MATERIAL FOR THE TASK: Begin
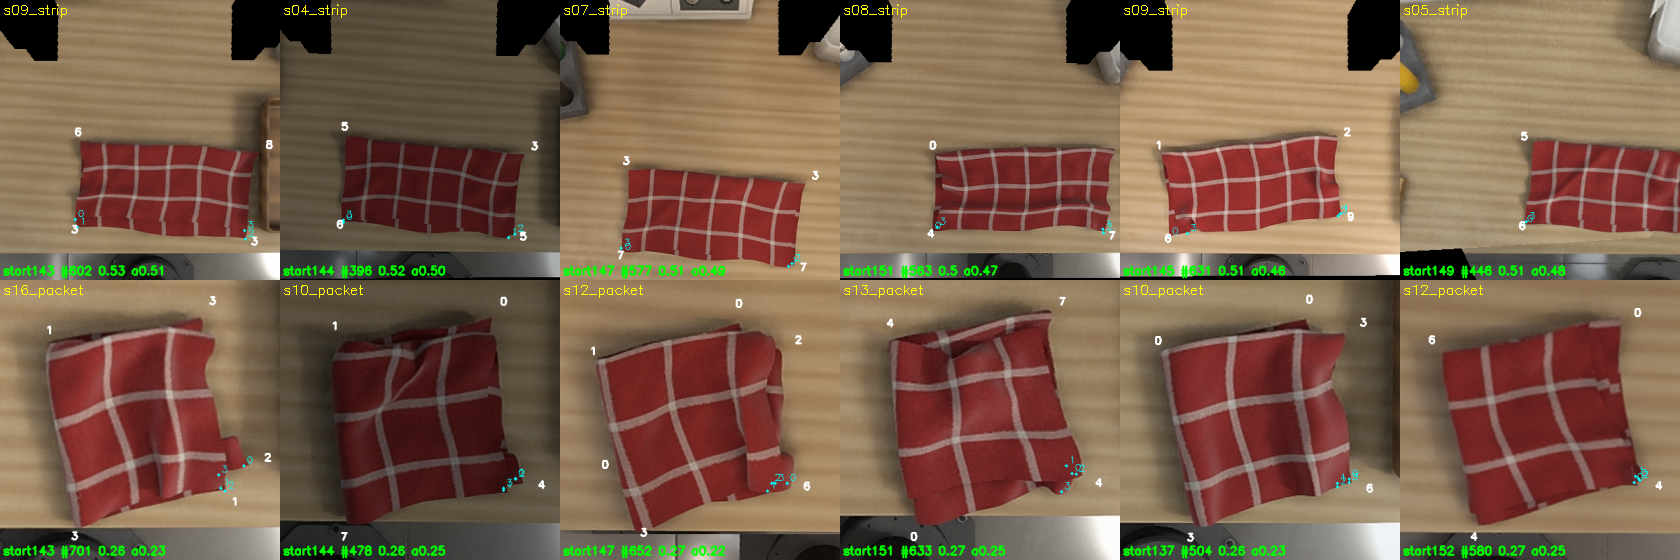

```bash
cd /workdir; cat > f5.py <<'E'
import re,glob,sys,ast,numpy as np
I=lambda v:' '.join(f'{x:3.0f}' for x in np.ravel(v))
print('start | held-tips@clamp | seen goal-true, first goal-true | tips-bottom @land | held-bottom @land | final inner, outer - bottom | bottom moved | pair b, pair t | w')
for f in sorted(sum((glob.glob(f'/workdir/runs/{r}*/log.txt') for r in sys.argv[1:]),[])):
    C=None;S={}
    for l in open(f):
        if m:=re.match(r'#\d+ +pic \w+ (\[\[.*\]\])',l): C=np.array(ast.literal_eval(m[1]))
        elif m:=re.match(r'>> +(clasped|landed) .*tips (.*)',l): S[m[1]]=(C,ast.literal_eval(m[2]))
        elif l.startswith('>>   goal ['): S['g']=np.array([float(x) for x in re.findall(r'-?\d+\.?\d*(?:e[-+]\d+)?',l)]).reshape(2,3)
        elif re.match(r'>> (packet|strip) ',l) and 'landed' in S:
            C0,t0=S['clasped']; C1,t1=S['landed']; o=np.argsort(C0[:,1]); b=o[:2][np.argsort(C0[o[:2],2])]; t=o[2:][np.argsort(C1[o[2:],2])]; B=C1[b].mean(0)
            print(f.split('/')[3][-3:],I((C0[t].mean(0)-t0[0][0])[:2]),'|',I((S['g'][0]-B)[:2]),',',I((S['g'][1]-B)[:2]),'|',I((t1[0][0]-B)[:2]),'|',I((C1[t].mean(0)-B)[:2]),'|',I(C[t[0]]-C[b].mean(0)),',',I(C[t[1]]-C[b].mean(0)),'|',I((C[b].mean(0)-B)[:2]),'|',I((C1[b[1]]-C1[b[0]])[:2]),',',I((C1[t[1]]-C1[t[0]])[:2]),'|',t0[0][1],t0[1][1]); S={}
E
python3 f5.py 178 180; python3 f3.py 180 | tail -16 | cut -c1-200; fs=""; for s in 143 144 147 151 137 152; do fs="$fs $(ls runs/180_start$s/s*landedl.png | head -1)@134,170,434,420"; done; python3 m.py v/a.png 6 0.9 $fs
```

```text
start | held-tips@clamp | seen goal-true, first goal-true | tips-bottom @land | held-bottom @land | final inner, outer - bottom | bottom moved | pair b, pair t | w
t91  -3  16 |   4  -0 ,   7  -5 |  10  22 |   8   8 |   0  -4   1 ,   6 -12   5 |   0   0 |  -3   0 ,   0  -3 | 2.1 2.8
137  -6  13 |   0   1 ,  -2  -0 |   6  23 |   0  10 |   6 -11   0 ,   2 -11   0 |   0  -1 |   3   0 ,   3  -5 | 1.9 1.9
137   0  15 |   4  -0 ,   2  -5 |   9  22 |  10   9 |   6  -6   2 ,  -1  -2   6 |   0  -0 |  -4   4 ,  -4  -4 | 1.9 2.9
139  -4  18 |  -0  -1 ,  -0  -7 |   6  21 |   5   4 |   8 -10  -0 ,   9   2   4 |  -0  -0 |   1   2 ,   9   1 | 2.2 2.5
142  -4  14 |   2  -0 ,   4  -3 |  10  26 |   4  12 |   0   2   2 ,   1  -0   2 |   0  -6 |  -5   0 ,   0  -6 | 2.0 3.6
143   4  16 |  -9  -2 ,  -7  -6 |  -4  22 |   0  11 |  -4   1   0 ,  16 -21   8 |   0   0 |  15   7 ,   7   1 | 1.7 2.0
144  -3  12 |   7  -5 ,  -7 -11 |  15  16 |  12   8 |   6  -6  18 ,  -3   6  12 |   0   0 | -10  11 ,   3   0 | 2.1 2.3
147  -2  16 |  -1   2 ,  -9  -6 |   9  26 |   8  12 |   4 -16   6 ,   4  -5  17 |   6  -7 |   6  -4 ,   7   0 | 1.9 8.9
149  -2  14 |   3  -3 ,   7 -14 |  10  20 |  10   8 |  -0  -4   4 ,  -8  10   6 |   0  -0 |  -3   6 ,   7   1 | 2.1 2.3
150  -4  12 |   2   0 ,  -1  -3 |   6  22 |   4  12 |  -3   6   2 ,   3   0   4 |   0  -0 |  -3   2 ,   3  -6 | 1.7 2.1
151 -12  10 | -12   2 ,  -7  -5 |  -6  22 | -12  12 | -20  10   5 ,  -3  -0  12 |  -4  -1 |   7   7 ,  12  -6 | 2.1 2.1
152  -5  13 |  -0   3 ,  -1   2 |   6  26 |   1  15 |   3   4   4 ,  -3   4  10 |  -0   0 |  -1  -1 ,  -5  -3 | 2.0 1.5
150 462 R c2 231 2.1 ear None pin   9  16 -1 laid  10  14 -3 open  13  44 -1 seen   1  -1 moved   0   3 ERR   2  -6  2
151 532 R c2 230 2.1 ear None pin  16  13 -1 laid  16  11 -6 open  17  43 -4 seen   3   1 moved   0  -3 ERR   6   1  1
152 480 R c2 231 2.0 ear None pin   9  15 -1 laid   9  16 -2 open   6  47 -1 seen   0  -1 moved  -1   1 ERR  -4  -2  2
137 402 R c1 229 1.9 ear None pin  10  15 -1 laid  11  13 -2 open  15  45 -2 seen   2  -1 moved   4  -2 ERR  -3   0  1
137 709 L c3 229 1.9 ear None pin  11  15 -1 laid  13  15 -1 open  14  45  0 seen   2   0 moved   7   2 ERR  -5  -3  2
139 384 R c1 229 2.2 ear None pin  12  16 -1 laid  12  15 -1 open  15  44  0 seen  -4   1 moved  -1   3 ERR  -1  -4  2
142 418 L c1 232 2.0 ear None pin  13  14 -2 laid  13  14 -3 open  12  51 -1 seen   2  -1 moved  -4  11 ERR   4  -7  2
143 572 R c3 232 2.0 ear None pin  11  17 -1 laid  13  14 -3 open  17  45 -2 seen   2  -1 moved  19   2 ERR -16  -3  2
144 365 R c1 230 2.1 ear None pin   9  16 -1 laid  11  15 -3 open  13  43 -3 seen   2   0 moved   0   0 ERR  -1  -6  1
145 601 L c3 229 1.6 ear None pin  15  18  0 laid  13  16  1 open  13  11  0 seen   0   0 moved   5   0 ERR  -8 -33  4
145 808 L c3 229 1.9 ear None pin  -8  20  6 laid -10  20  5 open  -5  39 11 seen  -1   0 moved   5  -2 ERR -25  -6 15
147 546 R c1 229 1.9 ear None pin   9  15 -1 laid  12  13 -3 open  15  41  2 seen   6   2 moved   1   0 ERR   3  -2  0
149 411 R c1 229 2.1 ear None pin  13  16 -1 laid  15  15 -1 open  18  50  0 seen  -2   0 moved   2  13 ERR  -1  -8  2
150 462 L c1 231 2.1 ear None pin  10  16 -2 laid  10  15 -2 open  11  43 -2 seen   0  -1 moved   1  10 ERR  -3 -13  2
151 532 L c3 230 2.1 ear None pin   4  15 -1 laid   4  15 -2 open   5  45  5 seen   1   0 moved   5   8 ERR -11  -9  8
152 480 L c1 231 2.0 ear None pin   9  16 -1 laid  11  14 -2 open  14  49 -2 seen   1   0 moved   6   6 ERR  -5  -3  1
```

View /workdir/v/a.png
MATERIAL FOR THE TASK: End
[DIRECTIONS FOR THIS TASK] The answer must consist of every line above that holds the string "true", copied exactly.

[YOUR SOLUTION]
print('start | held-tips@clamp | seen goal-true, first goal-true | tips-bottom @land | held-bottom @land | final inner, outer - bottom | bottom moved | pair b, pair t | w')
start | held-tips@clamp | seen goal-true, first goal-true | tips-bottom @land | held-bottom @land | final inner, outer - bottom | bottom moved | pair b, pair t | w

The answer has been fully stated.